On Mon, Nov 24, 2014 at 12:36 PM, Milan Straka <fox at ucw.cz> wrote:

> Hi all,
>
> here is the discussion that initiated the Lazy and Strict versions:
> https://www.haskell.org/pipermail/libraries/2011-May/016362.html
>
> What follows is only my own interpretation of the discussion, please
> feel to reed it by yourselves. There were few people discussing, but
> I feel that avoiding the distinction on a type level was quite
> supported. I advocated the idea that strictness is not a property of the
> map itself, but a property of how you work with the map. The flexibility
> of one data type at the expense of some static checking was mentioned.
>
> Note that if strictness is encoded on the type level, it is part of an
> API -- for example, a JSON parser might advertise that it returns the
> results in a "strict" map and cannot change this (as I see an internal
> implementation issue) without changing the API.
>
> One of the biggest downsides of Data.Map.Lazy and Data.Map.Strict is
> that they have one set of instances. That is a general issue of Haskell
> class system -- when you sort a list of Ints, it is complicated to use
> other that default 'Ord' instance. You can have a newtype with other
> 'Ord' instance, and you have to coerce the list of Ints to be a list of
> OtherInts, and then back to list of Ints after sorting. As the list of
> OtherInts cannot be passed directly to a method consuming a list of
> Ints, it usually has to be converted back immediately. (However, in this
> case the OtherInt may inherit the Num instance, so it can be passed to
> a method requiring a list of Num; but it would not be the case if we
> started with a list of Strings.)
>
> We probably need newtypes for strict Map and strict IntMap, so that we
> have instances like Traversable for strict containers. I am nevertheless
> not sure that methods like Data.Map.Strict.insert should use them.

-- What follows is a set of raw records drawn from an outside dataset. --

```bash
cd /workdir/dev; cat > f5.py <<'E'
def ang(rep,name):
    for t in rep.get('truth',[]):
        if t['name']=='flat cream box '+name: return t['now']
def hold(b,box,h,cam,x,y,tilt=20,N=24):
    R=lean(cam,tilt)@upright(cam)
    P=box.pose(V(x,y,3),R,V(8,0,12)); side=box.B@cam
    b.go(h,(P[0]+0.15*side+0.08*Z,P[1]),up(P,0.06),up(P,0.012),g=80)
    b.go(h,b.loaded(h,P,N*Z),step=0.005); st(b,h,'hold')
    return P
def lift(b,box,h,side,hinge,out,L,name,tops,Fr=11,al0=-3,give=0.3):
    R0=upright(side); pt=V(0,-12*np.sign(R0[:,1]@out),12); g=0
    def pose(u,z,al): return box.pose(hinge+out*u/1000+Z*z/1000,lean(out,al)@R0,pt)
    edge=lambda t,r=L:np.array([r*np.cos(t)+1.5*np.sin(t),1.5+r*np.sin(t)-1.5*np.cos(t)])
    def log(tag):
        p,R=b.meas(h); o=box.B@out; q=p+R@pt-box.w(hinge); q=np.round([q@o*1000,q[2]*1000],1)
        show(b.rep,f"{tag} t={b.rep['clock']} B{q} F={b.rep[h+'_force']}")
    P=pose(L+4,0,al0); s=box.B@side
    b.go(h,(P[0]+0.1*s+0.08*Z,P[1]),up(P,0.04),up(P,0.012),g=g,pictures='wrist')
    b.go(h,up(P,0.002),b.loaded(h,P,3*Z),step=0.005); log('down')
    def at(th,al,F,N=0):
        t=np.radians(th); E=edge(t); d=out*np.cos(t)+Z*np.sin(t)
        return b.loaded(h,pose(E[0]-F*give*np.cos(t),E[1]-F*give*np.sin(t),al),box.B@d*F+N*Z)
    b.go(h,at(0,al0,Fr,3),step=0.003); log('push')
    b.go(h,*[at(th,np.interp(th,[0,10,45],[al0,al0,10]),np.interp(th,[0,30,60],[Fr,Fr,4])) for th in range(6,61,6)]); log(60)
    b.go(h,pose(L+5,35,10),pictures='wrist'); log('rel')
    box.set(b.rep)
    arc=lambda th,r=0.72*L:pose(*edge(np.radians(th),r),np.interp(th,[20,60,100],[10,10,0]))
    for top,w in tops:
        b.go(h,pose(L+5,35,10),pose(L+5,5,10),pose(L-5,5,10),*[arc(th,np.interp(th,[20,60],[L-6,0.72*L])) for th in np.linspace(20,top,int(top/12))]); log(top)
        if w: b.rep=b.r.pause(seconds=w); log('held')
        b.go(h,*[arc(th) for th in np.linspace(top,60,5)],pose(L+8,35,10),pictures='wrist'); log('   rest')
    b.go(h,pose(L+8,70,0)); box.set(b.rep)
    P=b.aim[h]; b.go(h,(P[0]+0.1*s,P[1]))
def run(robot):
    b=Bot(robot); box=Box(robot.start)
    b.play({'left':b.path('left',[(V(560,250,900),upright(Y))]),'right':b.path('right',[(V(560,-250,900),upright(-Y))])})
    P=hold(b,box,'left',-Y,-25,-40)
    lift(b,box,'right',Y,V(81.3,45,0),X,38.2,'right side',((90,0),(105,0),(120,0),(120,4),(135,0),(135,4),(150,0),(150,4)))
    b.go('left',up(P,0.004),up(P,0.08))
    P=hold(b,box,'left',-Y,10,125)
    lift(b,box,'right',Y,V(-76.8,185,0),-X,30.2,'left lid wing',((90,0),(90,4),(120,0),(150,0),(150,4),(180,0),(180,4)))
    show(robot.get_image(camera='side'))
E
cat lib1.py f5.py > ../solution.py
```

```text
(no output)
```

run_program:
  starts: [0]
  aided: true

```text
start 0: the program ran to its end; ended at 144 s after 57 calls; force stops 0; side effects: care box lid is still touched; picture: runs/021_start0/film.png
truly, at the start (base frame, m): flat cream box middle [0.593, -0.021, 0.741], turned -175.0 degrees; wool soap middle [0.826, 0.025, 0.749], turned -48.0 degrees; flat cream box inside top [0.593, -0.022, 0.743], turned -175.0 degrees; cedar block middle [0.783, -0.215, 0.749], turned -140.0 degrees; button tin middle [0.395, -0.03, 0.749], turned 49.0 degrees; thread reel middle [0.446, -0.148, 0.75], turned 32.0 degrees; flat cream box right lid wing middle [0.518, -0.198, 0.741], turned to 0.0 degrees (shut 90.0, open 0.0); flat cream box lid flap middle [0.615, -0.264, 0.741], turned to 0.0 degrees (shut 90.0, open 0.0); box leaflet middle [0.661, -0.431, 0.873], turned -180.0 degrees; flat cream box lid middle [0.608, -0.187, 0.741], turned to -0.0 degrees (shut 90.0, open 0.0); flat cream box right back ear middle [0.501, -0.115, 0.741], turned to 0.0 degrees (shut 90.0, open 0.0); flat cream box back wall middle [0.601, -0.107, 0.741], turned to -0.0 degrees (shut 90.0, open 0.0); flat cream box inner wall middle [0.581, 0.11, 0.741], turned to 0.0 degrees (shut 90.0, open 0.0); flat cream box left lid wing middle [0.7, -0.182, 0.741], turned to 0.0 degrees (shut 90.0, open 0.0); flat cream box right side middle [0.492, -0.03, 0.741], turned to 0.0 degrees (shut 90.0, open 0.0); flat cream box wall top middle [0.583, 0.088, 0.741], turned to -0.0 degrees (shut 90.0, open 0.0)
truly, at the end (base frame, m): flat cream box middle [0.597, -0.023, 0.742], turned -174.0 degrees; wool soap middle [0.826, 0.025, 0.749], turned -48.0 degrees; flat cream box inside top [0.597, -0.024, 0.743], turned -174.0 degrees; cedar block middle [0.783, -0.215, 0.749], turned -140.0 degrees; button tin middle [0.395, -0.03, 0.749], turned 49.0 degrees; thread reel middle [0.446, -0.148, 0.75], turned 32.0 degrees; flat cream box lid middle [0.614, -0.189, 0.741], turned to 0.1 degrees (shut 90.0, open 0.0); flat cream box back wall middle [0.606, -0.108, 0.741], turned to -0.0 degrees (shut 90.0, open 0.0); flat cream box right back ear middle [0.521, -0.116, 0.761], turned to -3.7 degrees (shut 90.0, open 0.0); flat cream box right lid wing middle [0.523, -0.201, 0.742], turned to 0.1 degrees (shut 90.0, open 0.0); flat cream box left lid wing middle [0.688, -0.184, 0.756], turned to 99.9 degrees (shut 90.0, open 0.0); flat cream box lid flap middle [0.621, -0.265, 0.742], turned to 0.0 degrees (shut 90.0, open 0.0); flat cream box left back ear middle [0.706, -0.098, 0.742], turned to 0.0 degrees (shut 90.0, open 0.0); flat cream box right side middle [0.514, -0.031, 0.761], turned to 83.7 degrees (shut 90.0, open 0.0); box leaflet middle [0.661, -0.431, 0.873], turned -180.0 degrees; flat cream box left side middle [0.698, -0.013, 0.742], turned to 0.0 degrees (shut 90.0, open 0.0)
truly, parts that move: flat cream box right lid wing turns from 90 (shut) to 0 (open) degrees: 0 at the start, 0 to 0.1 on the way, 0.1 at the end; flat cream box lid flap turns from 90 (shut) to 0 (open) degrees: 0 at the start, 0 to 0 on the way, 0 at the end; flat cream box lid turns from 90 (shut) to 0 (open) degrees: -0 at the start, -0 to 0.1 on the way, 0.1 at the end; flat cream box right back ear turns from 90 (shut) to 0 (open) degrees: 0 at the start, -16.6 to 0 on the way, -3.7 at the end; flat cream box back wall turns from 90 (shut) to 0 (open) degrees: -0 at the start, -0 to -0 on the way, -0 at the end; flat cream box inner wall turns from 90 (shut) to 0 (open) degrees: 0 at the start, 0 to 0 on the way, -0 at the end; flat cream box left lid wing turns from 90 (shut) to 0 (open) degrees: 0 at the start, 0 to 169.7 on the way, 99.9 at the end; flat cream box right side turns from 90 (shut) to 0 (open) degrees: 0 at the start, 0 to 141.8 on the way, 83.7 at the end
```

> Personally, instead of saying ``this map is a strict one'' I like to say
> ``I want a strict instance of this map'', even though it is a bit clumsy
> with Haskell syntax.
>
> Cheers,
> Milan Straka
>
> > -----Original message-----
> > From: David Feuer <david.feuer at gmail.com>
> > Sent: 24 Nov 2014, 11:42
> >
> > The containers package has Data.Map.Strict and Data.IntMap.Strict,
> offering
> > functions for handling maps that are strict in the values stored. But
> these
> > modules are lies, as comments in the source explain:
> >
> > -- API of this module is strict in the keys, but lazy in the values.
> > -- If you need value-strict maps, use "Data.Map.Strict" instead.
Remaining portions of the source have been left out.